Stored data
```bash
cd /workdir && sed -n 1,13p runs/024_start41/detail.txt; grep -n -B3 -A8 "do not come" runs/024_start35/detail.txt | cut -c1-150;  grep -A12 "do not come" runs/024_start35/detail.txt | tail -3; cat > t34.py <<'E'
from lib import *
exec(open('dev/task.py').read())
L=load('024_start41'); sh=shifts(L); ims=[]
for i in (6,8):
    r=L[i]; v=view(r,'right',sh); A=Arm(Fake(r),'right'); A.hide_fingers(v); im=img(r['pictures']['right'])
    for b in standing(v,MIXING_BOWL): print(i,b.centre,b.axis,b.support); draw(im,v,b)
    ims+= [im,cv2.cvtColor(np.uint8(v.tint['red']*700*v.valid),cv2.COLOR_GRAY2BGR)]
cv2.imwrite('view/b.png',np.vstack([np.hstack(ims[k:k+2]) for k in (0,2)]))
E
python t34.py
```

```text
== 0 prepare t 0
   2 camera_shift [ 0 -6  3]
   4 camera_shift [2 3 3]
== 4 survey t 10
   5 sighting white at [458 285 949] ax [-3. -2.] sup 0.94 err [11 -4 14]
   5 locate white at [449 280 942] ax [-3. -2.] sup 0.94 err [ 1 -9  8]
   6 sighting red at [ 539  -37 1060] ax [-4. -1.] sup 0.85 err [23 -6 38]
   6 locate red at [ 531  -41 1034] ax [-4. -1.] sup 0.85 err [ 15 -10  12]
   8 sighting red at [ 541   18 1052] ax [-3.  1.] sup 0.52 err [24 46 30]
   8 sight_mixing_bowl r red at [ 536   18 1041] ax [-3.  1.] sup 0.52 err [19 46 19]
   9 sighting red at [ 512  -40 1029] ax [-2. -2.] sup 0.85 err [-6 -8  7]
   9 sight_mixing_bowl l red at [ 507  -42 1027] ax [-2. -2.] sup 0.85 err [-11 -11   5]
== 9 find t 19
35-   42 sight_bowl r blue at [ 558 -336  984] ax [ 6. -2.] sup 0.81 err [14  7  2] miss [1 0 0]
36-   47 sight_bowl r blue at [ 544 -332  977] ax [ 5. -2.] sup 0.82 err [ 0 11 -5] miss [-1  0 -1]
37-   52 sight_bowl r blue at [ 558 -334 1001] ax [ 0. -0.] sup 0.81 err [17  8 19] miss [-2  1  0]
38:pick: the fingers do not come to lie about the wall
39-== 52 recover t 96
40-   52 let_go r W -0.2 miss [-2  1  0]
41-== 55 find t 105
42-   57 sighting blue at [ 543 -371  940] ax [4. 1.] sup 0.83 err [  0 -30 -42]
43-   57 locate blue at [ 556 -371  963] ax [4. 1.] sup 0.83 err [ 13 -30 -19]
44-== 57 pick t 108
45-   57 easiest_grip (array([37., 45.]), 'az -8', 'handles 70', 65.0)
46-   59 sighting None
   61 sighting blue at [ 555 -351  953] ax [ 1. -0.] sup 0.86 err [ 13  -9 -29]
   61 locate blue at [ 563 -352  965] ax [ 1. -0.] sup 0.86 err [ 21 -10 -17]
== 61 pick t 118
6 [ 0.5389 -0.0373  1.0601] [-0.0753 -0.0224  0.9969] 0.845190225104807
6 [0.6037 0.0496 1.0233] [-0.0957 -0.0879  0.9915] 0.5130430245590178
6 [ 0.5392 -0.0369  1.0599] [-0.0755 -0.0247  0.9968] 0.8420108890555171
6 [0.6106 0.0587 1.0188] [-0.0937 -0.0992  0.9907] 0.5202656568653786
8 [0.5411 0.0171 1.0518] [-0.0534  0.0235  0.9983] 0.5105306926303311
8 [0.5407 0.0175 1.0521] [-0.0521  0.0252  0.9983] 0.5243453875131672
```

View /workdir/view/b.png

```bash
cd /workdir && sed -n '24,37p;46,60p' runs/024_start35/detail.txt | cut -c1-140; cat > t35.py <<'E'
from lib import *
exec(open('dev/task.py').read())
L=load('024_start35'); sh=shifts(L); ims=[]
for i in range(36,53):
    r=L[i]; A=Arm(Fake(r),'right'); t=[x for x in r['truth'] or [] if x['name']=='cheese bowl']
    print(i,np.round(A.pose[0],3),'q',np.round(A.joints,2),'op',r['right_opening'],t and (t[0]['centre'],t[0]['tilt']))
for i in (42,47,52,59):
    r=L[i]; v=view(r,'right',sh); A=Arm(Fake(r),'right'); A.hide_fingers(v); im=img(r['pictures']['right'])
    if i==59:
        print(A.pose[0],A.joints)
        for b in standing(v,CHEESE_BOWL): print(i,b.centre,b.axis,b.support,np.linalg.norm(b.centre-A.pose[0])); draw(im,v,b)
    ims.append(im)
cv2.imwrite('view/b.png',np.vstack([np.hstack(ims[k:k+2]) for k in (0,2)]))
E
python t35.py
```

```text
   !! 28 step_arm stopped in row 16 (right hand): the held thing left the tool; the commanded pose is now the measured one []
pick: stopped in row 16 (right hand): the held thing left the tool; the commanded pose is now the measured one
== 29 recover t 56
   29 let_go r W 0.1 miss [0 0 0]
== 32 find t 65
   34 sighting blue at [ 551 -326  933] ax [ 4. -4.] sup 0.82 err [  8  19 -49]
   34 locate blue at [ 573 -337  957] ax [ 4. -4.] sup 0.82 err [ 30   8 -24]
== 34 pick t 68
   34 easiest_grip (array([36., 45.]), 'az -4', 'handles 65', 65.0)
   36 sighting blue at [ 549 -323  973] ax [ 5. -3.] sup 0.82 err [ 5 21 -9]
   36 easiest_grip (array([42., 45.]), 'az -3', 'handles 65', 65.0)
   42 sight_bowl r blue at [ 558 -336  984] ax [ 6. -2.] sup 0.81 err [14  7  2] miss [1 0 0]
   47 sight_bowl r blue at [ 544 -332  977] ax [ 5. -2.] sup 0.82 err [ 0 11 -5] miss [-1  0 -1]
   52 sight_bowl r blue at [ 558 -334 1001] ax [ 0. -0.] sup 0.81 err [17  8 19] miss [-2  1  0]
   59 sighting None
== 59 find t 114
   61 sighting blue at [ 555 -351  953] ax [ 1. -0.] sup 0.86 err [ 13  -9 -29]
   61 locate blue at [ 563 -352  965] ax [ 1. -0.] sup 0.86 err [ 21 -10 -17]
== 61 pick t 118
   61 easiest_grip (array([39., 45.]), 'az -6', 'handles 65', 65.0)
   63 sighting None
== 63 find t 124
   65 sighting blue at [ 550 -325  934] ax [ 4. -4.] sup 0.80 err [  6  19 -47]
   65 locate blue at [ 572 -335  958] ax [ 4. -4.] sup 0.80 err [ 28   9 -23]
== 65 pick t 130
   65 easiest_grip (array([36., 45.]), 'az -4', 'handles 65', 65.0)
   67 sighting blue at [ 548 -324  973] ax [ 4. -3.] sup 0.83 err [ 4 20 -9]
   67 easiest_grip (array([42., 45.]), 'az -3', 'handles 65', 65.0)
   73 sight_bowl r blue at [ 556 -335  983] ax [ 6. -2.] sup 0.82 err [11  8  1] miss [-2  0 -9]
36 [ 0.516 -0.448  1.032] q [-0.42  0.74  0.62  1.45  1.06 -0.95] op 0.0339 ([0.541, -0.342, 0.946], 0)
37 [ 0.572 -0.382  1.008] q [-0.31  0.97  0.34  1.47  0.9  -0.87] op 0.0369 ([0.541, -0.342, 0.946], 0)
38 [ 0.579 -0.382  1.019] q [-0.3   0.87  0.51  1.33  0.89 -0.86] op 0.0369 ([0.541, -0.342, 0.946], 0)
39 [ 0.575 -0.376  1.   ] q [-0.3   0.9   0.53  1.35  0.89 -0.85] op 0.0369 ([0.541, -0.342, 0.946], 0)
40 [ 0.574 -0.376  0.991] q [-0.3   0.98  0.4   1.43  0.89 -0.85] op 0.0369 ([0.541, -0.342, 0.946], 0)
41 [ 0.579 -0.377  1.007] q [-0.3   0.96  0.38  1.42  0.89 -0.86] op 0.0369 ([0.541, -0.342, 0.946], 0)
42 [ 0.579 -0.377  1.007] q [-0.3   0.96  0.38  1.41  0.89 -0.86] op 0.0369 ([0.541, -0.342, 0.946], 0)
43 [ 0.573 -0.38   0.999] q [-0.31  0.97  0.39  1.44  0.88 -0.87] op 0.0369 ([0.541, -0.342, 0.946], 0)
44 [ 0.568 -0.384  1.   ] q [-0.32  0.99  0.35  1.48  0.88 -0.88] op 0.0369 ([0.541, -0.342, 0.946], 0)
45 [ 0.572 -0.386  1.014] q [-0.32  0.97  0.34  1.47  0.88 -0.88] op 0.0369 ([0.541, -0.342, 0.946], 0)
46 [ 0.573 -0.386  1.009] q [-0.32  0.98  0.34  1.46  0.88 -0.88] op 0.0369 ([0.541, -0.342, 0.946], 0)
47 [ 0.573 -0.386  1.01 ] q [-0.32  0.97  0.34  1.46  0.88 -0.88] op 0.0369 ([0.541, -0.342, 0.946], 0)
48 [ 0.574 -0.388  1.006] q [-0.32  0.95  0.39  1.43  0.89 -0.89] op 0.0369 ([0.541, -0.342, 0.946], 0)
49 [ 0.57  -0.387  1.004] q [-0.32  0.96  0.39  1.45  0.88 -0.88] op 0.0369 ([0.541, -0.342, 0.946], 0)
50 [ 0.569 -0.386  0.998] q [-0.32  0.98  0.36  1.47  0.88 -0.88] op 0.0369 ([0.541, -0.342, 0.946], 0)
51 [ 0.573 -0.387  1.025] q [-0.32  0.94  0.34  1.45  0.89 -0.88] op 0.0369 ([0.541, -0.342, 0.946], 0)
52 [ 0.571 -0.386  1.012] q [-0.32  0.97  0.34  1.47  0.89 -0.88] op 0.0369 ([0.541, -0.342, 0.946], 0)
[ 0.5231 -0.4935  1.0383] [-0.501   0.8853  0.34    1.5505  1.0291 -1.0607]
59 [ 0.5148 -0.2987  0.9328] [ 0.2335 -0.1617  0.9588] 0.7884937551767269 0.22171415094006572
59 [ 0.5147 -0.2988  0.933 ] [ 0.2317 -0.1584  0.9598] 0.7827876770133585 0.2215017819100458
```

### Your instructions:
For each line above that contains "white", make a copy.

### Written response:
   5 sighting white at [458 285 949] ax [-3. -2.] sup 0.94 err [11 -4 14]
   5 locate white at [449 280 942] ax [-3. -2.] sup 0.94 err [ 1 -9  8]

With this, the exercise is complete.